IL-35 alleviates ferroptosis in macrophage by activating the NRF2/GPX4 pathway to improve sepsis-induced ARDS.
Summary
In LPS-driven macrophages and a murine cecal ligation and puncture model, IL-35 shifted macrophage polarization away from M1 toward M2, activated NRF2/GPX4 signaling, and reduced ferroptosis. NRF2 inhibition abrogated these effects. Co-culture with IL-35–conditioned macrophages reduced apoptosis in lung epithelial cells and increased IL-10, suggesting an immunometabolic mechanism for mitigating sepsis-induced ARDS.
Key Findings
- IL-35 inhibits LPS-induced M1 polarization and promotes M2 phenotype in macrophages (RAW264.7 and BMDMs).
- IL-35 activates NRF2/GPX4 signaling and attenuates macrophage ferroptosis; NRF2 inhibition reverses these effects.
- In a CLP sepsis model, rIL-35 reduces lung injury and ferroptosis markers.

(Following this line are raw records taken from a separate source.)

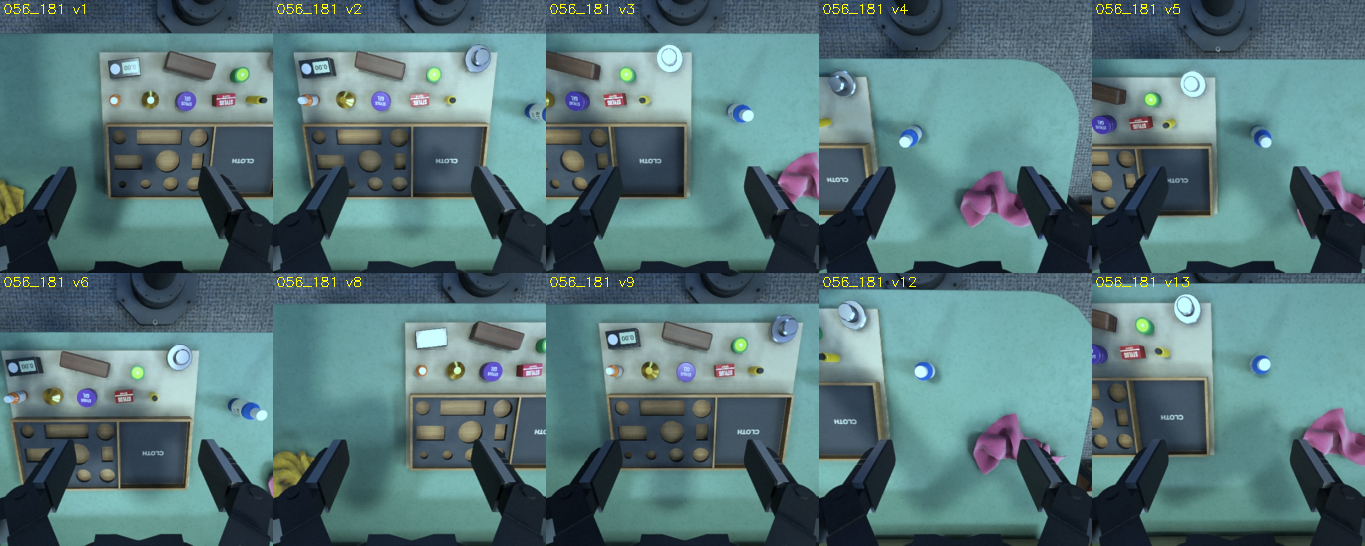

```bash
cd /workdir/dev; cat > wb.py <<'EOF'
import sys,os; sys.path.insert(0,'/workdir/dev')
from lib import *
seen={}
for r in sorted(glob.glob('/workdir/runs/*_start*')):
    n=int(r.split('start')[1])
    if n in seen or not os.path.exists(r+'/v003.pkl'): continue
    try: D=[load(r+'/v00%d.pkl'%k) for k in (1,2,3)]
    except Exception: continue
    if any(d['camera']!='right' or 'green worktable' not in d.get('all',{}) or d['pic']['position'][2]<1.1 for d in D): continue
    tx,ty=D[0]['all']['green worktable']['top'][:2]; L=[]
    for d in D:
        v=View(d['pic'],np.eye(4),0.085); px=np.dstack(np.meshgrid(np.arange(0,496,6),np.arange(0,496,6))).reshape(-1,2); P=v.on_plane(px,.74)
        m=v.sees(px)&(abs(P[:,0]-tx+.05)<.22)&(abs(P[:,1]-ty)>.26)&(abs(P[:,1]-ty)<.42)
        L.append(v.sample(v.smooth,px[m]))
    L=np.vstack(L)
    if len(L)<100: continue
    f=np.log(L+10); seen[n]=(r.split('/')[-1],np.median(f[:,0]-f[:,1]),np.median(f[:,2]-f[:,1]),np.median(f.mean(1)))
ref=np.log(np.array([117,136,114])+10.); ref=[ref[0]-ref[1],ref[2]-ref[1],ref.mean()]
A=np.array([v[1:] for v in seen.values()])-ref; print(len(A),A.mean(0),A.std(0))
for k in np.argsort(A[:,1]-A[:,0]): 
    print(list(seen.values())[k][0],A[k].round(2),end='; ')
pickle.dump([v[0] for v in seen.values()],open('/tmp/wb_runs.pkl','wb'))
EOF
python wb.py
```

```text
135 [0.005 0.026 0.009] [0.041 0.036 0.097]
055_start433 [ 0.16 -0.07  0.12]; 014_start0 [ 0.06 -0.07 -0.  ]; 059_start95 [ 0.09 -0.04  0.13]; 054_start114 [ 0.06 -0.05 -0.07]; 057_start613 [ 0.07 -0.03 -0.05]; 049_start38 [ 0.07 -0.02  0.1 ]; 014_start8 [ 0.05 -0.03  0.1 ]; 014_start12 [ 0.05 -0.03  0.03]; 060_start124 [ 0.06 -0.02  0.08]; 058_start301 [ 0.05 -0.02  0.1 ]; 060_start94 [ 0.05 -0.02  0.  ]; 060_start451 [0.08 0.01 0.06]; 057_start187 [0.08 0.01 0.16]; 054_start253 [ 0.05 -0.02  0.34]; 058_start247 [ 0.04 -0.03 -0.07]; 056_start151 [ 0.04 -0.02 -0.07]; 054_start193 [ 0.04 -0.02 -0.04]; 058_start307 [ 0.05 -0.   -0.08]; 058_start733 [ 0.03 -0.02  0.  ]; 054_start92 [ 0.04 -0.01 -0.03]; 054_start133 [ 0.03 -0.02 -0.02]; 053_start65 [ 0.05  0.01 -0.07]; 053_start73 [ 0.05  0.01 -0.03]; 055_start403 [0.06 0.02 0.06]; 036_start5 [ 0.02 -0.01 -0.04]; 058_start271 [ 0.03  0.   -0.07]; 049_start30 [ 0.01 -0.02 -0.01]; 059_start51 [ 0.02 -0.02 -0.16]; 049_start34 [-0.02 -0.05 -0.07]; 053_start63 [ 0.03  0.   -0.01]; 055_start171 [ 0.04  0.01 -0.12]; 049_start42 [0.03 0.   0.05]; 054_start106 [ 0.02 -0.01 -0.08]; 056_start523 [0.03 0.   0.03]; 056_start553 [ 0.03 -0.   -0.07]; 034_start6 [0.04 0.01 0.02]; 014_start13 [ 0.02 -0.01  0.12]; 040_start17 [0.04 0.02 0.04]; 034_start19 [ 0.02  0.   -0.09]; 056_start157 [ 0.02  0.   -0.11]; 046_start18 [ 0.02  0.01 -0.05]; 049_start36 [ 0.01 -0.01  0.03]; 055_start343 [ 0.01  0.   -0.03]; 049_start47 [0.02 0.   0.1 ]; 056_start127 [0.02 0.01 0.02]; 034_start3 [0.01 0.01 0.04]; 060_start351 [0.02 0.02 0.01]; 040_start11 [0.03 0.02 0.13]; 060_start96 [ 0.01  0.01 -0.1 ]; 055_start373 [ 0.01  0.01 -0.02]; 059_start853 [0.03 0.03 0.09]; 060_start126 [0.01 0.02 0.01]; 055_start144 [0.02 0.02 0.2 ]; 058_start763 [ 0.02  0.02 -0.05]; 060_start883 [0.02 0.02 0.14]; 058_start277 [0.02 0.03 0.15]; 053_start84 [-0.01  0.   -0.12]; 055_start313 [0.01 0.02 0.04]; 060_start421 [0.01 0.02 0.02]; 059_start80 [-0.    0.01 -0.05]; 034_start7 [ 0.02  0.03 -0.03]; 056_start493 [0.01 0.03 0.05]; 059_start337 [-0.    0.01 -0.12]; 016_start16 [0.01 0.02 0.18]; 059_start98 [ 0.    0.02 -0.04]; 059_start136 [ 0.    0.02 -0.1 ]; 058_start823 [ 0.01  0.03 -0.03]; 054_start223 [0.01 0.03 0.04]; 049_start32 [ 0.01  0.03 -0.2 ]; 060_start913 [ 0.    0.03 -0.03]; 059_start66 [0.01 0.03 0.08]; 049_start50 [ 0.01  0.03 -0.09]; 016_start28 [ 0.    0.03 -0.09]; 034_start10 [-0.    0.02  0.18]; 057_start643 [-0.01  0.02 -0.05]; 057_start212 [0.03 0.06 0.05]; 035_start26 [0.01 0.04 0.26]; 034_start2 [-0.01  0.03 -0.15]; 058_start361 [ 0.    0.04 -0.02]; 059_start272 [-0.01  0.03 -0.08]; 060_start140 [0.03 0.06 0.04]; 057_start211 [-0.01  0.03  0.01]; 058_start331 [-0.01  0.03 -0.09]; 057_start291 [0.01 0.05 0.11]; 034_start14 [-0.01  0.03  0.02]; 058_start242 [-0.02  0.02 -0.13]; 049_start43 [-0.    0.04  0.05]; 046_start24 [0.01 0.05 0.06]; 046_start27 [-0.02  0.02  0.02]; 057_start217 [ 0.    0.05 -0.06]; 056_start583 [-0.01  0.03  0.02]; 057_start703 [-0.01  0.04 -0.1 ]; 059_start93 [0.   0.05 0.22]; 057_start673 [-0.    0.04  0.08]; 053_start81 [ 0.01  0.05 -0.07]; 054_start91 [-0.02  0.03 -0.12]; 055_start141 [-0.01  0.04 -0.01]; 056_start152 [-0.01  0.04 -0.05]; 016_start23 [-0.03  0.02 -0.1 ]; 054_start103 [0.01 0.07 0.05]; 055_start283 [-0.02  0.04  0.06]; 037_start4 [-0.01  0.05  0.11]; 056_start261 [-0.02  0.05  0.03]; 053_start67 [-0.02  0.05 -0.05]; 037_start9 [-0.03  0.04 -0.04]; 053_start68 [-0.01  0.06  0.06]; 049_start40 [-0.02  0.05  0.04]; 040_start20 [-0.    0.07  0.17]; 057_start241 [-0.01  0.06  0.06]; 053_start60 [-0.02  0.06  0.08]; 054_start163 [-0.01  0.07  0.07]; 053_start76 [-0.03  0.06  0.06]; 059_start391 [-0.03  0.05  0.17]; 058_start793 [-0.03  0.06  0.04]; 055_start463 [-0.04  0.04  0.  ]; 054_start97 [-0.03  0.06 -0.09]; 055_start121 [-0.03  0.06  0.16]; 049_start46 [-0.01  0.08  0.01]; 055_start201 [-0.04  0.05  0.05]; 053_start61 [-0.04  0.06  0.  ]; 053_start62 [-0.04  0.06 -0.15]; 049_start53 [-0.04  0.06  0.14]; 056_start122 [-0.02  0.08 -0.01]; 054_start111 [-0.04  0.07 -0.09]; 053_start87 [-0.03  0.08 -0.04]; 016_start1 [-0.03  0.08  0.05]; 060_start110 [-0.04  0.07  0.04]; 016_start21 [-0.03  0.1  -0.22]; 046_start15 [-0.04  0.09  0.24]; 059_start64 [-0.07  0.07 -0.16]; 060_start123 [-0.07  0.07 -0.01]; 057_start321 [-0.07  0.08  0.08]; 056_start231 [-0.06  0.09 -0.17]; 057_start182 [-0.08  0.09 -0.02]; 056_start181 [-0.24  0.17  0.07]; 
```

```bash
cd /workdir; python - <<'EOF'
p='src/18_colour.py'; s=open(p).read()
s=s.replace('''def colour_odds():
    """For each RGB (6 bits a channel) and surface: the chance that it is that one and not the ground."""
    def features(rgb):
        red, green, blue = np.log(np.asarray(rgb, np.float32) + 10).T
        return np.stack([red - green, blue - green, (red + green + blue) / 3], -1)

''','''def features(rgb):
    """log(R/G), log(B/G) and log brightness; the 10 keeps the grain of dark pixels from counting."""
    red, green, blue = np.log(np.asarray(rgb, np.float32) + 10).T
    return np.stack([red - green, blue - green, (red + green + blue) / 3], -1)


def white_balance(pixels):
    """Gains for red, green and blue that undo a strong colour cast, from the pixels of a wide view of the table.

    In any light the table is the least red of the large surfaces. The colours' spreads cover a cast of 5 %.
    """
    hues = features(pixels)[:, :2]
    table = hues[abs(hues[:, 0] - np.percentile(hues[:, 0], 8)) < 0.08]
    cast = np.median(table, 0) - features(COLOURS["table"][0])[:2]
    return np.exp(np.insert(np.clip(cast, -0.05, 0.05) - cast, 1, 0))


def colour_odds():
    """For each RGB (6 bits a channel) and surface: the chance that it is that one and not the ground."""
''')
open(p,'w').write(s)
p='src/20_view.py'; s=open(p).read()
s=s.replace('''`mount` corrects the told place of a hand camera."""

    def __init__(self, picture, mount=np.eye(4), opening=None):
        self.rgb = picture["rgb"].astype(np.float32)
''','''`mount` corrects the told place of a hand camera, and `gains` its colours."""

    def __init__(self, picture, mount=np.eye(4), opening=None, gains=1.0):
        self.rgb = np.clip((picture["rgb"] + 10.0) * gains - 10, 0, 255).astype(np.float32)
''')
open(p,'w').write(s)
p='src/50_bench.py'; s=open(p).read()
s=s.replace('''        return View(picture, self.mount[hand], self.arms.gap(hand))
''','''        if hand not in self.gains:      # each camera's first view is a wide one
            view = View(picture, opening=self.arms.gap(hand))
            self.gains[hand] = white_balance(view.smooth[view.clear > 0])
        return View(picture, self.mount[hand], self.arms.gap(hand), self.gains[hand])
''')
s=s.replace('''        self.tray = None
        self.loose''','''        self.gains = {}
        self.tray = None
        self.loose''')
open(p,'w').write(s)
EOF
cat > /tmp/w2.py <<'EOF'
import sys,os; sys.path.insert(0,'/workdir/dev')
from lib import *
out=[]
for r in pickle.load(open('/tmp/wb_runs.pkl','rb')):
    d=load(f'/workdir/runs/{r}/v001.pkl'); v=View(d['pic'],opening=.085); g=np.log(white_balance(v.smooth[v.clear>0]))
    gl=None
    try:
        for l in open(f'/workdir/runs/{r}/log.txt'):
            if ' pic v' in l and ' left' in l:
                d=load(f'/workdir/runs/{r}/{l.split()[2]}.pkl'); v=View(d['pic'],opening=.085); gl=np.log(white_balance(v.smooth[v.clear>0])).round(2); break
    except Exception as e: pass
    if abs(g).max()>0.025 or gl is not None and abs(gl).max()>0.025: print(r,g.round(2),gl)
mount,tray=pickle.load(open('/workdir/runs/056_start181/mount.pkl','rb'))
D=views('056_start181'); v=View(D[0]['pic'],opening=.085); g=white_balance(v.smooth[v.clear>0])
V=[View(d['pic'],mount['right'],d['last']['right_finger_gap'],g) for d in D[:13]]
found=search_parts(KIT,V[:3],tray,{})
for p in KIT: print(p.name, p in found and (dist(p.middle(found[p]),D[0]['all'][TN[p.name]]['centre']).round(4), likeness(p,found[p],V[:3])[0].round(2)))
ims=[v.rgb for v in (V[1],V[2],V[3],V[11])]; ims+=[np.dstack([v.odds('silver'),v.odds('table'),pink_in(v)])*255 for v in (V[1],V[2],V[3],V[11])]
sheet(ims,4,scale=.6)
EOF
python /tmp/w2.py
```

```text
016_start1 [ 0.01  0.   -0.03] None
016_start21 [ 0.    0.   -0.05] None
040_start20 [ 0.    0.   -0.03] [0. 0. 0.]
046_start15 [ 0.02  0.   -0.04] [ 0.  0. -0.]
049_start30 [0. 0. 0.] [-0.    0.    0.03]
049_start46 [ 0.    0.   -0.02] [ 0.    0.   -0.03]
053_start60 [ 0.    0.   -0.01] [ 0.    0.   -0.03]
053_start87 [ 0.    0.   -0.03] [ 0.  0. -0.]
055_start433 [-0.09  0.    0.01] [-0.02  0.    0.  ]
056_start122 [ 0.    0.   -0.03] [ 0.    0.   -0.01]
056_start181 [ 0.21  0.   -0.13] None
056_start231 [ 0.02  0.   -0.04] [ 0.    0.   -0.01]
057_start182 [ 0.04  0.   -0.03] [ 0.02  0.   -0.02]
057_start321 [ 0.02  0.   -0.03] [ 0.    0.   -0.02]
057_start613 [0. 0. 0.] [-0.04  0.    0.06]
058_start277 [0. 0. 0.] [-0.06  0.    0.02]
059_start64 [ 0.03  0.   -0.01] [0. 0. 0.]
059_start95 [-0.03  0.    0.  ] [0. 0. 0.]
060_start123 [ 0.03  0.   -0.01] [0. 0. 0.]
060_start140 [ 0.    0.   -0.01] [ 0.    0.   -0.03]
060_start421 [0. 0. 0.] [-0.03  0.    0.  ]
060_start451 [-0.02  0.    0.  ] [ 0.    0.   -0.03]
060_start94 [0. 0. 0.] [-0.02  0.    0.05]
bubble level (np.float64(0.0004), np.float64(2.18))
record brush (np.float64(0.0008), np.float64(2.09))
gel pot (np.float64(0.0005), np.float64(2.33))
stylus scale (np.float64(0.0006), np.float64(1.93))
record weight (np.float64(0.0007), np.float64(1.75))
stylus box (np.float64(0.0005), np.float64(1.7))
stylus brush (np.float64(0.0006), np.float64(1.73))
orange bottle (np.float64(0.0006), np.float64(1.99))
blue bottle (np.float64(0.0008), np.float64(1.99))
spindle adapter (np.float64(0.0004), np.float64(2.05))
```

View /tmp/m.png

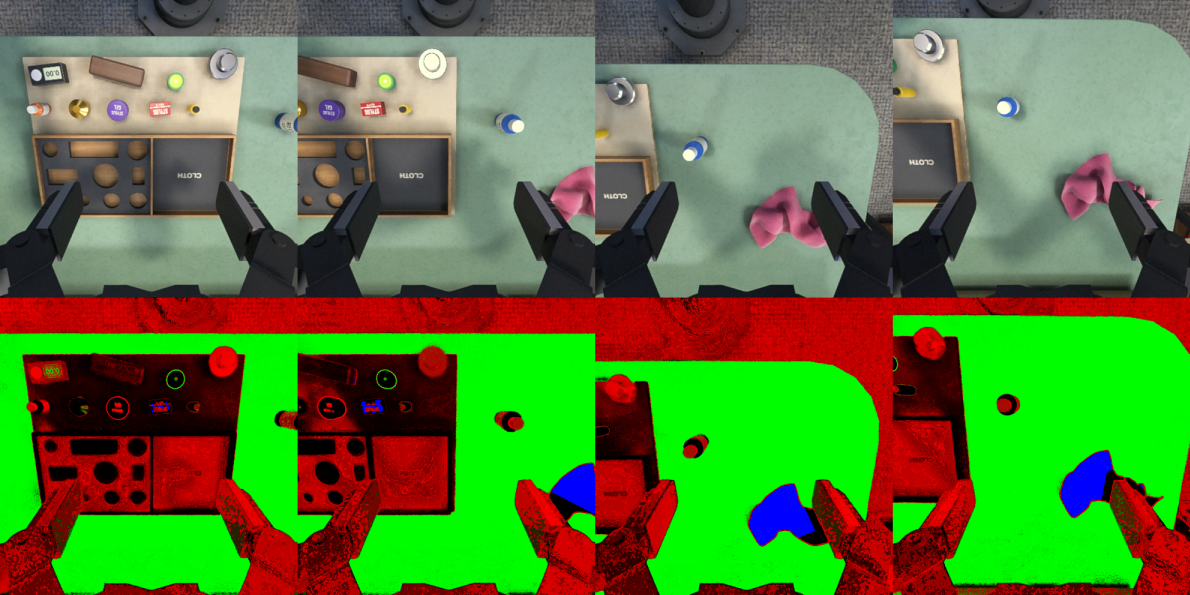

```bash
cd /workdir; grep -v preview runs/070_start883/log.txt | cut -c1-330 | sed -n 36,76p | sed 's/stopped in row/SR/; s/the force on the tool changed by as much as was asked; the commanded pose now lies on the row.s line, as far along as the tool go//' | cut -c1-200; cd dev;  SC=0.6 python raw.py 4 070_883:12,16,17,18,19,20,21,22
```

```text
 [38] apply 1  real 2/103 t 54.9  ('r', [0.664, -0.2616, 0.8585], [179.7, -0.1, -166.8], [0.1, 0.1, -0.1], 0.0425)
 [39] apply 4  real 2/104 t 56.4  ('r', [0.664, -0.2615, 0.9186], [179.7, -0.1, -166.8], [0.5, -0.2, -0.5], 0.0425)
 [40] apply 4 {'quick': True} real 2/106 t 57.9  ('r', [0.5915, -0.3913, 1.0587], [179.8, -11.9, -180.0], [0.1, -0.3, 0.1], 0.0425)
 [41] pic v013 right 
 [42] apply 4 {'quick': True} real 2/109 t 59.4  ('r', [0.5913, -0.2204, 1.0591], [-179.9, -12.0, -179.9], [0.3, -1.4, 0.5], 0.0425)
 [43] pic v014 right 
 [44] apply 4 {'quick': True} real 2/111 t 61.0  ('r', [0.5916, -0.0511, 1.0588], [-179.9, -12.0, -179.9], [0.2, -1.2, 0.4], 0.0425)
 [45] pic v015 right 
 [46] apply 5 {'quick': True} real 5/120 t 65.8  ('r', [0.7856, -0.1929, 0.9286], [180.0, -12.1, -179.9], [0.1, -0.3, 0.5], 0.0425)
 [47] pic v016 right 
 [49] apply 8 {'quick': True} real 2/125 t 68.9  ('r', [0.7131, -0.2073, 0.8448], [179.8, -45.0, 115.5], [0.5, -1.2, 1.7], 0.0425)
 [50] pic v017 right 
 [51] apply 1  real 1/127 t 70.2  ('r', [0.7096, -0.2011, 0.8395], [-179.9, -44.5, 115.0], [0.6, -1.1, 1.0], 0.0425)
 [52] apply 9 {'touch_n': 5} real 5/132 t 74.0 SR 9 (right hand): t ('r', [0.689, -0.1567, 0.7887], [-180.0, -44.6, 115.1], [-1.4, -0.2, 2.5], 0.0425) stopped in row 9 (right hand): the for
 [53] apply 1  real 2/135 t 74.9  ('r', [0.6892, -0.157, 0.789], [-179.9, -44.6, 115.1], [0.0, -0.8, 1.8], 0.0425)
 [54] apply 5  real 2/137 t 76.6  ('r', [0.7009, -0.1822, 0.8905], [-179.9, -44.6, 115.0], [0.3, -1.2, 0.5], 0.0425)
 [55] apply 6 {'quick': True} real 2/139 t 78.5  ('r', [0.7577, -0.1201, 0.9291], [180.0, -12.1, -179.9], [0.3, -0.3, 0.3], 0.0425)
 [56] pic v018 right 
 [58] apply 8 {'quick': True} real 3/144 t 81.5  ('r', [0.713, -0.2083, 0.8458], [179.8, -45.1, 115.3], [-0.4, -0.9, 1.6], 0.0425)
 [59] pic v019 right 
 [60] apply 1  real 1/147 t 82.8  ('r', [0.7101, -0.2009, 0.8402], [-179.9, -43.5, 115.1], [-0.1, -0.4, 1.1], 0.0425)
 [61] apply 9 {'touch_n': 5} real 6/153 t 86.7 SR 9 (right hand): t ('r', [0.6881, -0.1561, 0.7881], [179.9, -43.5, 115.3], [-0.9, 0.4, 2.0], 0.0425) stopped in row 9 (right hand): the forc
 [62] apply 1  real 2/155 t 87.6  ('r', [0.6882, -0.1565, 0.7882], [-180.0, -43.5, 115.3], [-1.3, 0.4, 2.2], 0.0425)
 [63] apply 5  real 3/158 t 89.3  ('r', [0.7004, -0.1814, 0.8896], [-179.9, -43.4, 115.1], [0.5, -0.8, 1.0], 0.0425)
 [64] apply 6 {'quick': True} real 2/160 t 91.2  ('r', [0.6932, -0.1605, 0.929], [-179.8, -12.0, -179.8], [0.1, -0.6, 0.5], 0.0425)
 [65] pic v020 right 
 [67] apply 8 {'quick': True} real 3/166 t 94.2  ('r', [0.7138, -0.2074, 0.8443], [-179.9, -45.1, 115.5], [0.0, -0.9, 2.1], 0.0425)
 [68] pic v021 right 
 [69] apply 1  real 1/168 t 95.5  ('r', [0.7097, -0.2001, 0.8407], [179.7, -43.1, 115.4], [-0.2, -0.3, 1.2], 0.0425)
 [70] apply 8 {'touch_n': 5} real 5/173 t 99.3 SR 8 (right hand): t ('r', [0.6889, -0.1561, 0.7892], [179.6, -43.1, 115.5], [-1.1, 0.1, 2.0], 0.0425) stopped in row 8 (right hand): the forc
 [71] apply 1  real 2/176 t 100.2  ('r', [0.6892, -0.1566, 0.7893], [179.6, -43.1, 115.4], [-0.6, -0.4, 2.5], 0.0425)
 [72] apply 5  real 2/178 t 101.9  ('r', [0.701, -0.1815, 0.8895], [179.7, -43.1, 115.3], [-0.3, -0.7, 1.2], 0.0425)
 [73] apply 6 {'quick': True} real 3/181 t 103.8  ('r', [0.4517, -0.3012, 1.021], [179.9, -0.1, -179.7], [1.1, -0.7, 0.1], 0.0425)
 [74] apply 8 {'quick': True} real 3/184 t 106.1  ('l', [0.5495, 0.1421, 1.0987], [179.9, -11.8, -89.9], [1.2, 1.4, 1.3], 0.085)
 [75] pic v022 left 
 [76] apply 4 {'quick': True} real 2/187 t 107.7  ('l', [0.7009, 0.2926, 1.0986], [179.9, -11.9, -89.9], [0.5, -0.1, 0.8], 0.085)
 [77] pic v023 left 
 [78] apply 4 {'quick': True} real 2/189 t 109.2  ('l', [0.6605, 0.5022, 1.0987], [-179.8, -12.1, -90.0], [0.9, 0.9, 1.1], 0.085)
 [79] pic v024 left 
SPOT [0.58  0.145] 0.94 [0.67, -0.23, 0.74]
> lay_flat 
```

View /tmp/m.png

- Co-culture with IL-35–treated macrophages decreases apoptosis of MLE-12 epithelial cells and increases IL-10 expression.
Clinical Implications
While preclinical, IL-35 or strategies boosting NRF2/GPX4 could be explored to attenuate hyperinflammation and ferroptosis in sepsis-induced ARDS; biomarkers along this axis may guide patient selection.
Why It Matters
Identifies a novel, targetable axis (IL-35–NRF2/GPX4) linking macrophage polarization and ferroptosis to lung injury, opening avenues for precision immunotherapy in ARDS.
Limitations
- Preclinical study without human data; translational dosing, safety, and pharmacokinetics remain unknown
- Sample sizes and randomization/blinding details are not specified in the abstract
Future Directions
Validate IL-35/NRF2-GPX4 targeting in large-animal models and early-phase trials; define dosing, delivery, safety, and biomarkers for patient stratification.
Study Information
- Study Type
- Case-control
- Research Domain
- Pathophysiology
- Evidence Level
- V - Preclinical mechanistic experiments in cell lines and a murine CLP model; not clinical evidence.